Les routes secondaires en France limitées à 80km/h depuis juillet 2018 / © Johan BEN AZZOUZ - Max PPP
Les routes secondaires en France limitées à 80km/h depuis juillet 2018 / © Johan BEN AZZOUZ - Max PPP

Certains départements ont bataillé dur pour revenir sur le passage des 90 au 80 km/h. En Centre-Val de Loire par exemple, les contestataires étaient en majorité. Deux départements sur six s'interrogent encore sur leur position de revenir sur la mesure ou non.  

Par Fabienne Marcel

A peine un an après la mise en place des 80 km/h sur les routes départementales par le gouvernement d'Édouard Philippe, certains départements vont finalement faire le choix de revenir à l'ancienne limitation. 400.000 kilomètres de routes secondaires à double sens et sans séparateur central sont concernées par cet amendement au projet de loi d'orientation des mobilités.
La loi doit être promulguée pour que les départements reviennent aux 90 km/h. Si pour l'heure, plusieurs département comptent bien aller, au moins, jusqu'au bout de l'expérimentation jusqu'à l'été 2020 avant de trancher, nos confrères de France Inter en ont recensé sept, une majorité de départements ont d'ors-et-déjà déclaré qu'ils revenaient aux 90 km/h.  

En Centre-Val de Loire, les premiers présidents de Conseil départementaux à s'être déclarés favorables au retour aux 90 km/ sont les présidents de l'Indre et du Loir-et-Cher. Il faut dire que dans l'Indre, les voies secondaires représentent 98 % du réseau routier. Dès juillet 2018, le département avait demandé que la mesure ne soit pas mise en place. Le Premier ministre, avait, en janvier 2019, défendu le bilan de sa mesure impopulaire au regard des chiffres de la mortalité sur les routes. 
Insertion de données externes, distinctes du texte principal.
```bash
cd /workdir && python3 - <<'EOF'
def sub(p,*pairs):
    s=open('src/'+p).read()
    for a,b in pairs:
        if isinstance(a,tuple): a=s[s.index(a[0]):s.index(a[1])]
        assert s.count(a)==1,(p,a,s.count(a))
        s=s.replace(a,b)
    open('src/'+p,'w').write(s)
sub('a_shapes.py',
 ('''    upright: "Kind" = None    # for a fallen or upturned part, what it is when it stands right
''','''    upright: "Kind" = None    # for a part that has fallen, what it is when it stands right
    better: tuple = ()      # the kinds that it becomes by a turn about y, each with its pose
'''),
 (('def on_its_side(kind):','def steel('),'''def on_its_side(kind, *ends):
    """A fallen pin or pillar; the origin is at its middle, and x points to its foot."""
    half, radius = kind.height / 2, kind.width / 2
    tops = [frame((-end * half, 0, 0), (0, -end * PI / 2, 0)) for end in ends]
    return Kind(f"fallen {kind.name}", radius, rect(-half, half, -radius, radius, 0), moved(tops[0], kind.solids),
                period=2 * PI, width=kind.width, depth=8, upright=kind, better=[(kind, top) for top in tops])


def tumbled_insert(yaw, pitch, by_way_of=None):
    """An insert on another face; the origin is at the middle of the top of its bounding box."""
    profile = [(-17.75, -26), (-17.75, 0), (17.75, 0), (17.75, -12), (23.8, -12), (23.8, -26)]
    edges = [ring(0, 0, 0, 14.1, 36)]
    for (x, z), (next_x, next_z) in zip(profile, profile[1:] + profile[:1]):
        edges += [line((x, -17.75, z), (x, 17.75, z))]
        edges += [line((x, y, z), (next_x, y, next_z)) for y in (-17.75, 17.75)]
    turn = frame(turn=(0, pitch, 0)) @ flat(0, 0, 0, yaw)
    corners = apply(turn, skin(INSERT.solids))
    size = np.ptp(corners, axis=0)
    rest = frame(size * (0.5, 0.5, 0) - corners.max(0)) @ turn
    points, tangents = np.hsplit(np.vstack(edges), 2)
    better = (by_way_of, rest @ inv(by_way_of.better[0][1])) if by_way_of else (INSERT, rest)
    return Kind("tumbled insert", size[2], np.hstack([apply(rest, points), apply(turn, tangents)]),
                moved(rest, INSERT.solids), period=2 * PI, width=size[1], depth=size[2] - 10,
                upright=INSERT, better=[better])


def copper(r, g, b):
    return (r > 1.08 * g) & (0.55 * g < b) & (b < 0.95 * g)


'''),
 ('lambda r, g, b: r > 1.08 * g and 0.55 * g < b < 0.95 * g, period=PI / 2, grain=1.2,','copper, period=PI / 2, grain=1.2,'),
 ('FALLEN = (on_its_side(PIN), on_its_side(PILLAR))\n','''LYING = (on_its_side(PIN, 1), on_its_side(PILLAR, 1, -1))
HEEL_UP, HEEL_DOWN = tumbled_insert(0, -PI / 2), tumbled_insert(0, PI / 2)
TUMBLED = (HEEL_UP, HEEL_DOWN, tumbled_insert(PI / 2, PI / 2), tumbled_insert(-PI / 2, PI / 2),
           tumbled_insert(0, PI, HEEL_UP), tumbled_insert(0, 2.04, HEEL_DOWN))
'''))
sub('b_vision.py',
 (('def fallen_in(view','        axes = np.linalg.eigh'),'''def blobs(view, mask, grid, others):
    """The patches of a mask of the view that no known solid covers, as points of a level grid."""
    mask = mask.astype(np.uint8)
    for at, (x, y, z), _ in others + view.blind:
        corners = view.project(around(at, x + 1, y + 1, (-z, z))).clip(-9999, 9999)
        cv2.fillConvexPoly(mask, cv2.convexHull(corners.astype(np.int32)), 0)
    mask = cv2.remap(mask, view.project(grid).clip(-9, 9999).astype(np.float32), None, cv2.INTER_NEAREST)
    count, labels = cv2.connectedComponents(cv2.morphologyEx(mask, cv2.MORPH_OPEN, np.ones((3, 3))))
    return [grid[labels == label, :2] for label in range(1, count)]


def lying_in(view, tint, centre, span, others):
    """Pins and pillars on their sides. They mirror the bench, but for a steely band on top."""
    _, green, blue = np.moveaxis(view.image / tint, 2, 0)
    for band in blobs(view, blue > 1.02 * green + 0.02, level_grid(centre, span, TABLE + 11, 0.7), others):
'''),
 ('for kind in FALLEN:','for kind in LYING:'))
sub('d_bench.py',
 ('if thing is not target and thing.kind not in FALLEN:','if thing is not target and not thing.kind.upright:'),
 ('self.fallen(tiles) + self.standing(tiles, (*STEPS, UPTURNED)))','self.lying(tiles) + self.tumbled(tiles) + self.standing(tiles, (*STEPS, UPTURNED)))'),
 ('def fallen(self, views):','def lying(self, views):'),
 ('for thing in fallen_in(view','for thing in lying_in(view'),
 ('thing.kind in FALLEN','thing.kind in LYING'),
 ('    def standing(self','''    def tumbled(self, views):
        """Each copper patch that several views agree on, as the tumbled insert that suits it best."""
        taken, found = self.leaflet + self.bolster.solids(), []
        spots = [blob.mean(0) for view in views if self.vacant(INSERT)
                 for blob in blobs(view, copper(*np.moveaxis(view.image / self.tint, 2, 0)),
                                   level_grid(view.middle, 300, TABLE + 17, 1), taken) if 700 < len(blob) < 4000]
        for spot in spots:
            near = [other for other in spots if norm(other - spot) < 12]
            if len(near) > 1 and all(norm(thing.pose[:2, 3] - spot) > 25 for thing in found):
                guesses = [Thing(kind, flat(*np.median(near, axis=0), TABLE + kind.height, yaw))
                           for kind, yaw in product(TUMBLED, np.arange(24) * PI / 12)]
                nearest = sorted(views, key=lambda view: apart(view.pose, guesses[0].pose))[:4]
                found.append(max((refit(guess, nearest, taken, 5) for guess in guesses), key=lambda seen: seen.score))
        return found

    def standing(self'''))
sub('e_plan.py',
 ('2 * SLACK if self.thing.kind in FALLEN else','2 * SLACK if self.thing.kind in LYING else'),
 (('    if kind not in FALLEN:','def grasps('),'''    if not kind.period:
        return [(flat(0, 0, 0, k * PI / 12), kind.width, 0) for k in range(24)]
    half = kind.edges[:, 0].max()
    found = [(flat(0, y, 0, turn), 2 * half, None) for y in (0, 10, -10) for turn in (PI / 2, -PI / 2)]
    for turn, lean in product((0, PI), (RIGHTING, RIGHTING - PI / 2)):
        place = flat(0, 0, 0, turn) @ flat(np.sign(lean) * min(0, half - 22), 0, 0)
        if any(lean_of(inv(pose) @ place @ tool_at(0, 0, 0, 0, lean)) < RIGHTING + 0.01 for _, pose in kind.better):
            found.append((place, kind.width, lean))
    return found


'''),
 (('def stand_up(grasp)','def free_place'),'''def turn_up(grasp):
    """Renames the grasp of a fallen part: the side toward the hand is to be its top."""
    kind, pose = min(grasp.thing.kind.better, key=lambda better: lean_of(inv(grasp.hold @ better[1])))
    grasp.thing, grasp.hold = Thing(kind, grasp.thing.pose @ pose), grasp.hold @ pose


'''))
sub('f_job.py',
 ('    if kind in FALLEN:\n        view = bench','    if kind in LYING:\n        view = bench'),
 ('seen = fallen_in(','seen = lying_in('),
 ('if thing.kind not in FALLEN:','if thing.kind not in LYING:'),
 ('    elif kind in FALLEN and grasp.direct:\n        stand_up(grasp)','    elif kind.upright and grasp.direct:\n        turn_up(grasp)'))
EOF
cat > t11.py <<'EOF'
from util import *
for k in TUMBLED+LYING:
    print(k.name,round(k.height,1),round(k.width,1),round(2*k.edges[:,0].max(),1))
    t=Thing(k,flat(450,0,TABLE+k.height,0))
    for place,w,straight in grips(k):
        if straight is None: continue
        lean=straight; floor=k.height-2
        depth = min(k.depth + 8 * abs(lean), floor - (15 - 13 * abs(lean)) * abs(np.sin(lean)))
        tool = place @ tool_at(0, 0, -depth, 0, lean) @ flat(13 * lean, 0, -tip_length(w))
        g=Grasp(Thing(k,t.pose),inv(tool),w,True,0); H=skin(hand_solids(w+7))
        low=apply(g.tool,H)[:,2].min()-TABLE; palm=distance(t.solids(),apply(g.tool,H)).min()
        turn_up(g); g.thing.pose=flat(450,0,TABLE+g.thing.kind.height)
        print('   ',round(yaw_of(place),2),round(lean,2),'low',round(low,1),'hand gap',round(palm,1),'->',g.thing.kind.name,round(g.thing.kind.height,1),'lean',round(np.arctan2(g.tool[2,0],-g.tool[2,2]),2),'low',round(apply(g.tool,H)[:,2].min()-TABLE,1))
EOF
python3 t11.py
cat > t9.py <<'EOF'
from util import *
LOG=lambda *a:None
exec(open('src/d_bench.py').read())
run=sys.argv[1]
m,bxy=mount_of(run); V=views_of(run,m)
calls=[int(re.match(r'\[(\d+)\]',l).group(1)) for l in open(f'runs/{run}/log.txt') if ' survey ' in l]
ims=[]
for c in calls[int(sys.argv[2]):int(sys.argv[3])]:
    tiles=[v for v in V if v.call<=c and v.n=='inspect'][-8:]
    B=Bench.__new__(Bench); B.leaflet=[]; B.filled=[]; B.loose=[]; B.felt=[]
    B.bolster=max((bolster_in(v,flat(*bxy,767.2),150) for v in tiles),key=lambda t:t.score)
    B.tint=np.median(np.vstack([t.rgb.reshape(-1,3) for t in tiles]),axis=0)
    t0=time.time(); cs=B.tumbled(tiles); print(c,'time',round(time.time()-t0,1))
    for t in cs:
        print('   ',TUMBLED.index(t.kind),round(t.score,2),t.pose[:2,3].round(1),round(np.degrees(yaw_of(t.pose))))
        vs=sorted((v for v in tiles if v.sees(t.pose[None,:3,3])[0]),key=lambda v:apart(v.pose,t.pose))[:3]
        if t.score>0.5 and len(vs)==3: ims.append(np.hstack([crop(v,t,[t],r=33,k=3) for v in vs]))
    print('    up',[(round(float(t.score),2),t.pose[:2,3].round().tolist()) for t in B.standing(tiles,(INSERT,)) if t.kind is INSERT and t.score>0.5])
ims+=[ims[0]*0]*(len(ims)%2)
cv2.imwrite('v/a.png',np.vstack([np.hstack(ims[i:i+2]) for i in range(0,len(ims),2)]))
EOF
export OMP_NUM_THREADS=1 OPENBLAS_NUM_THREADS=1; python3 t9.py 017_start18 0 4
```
En 2018, c'est un fait, sur le réseau à 80 km/h, il y a eu 116 morts en moins. C'est pas rien, 116 morts en moins,

avait alors déclaré Edouard Philippe.

L'hésitation de l'Eure-et-Loir et de l'Indre-et-Loire

Responsabilité trop grande, logistique trop complexe voire coûts trop importants, il y a des conseils départementaux réfractaires au recul du gouvernement. Ils vont donc maintenir la mesure des 80 km/h. Pour l'instant ils seraient 7. Et puis, il y a ceux qui hésitent. L'Eure-et-Loir  fait partie de ces départements. Pour l'heure, Claude Térouinard (LR), président du Conseil départemental d’Eure-et-Loir a demandé à Daniel Guéret, vice-président en charge des Relations extérieures et institutionnelles, de piloter une mission d’évaluation relative à la limitation de vitesse sur les routes départementales. 
La Touraine aussi n'a pas encore pris une décision. 

Quand les élus pourront-ils repasser à 90 km/h ?

Après l'annonce faite par le Premier ministre le 17 mai, les députés ont voté en commission un amendement au projet de loi d’orientation des mobilités (LOM) permettant aux exécutifs départementaux de déroger aux 80 km/h sur les routes secondaires qu’ils gèrent. Le 18 juin 2019, le projet de loi a été adopté, en première lecture, avec modifications, par l’Assemblée nationale. 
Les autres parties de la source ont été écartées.